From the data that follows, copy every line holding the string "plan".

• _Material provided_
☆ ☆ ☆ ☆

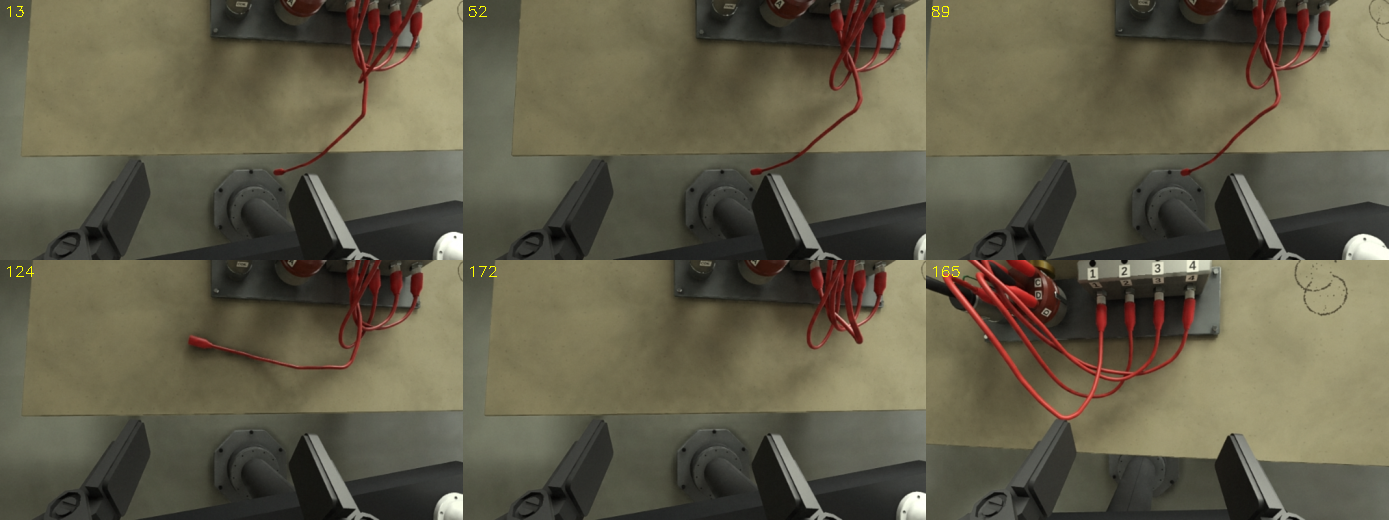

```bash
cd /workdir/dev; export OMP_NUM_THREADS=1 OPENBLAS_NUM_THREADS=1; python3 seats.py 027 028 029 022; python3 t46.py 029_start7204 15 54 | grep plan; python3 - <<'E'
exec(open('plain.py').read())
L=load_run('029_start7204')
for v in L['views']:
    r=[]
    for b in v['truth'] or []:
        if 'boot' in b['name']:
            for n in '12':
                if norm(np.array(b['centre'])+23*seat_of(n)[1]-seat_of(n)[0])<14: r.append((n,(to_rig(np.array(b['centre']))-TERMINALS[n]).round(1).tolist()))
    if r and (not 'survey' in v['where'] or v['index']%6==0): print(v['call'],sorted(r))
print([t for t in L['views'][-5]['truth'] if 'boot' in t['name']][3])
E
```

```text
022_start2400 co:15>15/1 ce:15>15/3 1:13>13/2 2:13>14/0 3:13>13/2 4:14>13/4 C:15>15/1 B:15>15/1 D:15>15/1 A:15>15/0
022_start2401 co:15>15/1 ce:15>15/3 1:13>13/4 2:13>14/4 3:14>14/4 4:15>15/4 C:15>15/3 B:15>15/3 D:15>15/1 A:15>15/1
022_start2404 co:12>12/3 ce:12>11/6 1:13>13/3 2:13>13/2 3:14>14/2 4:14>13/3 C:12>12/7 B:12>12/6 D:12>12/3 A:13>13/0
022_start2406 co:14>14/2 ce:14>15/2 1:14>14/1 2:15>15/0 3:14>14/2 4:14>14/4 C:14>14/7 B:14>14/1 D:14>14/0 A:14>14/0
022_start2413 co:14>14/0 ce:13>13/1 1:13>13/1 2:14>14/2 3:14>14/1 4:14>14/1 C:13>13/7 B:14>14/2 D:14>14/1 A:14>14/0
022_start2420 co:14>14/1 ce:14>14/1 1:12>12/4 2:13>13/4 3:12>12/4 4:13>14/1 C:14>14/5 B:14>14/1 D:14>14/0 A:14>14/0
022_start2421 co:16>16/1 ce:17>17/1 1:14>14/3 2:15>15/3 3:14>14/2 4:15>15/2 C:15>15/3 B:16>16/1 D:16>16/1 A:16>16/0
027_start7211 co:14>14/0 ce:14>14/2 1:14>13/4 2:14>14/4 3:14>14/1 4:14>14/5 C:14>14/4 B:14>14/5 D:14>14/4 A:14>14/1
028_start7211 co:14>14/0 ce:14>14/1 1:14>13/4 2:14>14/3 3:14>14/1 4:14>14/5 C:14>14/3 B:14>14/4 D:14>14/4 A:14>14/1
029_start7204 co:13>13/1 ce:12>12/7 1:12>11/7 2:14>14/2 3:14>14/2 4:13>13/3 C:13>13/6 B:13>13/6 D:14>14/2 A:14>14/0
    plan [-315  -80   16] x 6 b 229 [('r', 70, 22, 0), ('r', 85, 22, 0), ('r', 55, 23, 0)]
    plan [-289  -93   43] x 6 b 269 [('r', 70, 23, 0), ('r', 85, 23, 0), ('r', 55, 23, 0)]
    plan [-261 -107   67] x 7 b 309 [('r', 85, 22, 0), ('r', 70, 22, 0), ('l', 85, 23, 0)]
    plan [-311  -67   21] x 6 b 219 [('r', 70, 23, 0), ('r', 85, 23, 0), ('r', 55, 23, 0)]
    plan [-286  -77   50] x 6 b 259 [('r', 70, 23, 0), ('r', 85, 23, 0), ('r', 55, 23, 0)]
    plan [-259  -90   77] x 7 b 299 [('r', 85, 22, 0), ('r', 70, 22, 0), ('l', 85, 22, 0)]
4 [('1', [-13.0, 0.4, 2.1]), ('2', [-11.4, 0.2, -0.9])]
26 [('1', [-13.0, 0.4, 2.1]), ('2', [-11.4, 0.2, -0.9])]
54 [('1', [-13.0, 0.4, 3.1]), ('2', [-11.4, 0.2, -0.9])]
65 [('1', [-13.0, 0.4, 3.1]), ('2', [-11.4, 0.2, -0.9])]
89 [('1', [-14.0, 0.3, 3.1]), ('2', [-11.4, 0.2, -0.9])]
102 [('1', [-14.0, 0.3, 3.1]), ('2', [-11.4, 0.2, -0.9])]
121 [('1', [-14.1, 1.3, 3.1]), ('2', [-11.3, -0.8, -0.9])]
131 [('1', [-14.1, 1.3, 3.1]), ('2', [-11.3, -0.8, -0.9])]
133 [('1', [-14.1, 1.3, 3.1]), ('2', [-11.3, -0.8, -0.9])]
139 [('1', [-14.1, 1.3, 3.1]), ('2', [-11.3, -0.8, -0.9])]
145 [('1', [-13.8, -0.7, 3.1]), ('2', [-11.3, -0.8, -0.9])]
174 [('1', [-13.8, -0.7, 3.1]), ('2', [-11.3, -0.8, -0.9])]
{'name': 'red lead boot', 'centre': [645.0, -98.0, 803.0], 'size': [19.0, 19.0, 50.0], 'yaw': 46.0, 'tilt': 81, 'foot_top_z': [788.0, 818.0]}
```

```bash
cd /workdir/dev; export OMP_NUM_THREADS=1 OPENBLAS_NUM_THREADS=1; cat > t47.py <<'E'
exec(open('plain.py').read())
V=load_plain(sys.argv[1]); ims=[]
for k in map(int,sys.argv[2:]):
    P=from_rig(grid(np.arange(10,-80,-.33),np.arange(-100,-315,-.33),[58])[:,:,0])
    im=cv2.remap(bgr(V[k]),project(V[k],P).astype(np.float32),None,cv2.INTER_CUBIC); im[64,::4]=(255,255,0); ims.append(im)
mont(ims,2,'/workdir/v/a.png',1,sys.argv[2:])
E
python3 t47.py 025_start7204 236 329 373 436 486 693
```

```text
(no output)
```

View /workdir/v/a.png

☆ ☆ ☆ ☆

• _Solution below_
cd /workdir/dev; export OMP_NUM_THREADS=1 OPENBLAS_NUM_THREADS=1; python3 seats.py 027 028 029 022; python3 t46.py 029_start7204 15 54 | grep plan; python3 - <<'E'
    plan [-315  -80   16] x 6 b 229 [('r', 70, 22, 0), ('r', 85, 22, 0), ('r', 55, 23, 0)]
    plan [-289  -93   43] x 6 b 269 [('r', 70, 23, 0), ('r', 85, 23, 0), ('r', 55, 23, 0)]
    plan [-261 -107   67] x 7 b 309 [('r', 85, 22, 0), ('r', 70, 22, 0), ('l', 85, 23, 0)]
    plan [-311  -67   21] x 6 b 219 [('r', 70, 23, 0), ('r', 85, 23, 0), ('r', 55, 23, 0)]
    plan [-286  -77   50] x 6 b 259 [('r', 70, 23, 0), ('r', 85, 23, 0), ('r', 55, 23, 0)]
    plan [-259  -90   77] x 7 b 299 [('r', 85, 22, 0), ('r', 70, 22, 0), ('l', 85, 22, 0)]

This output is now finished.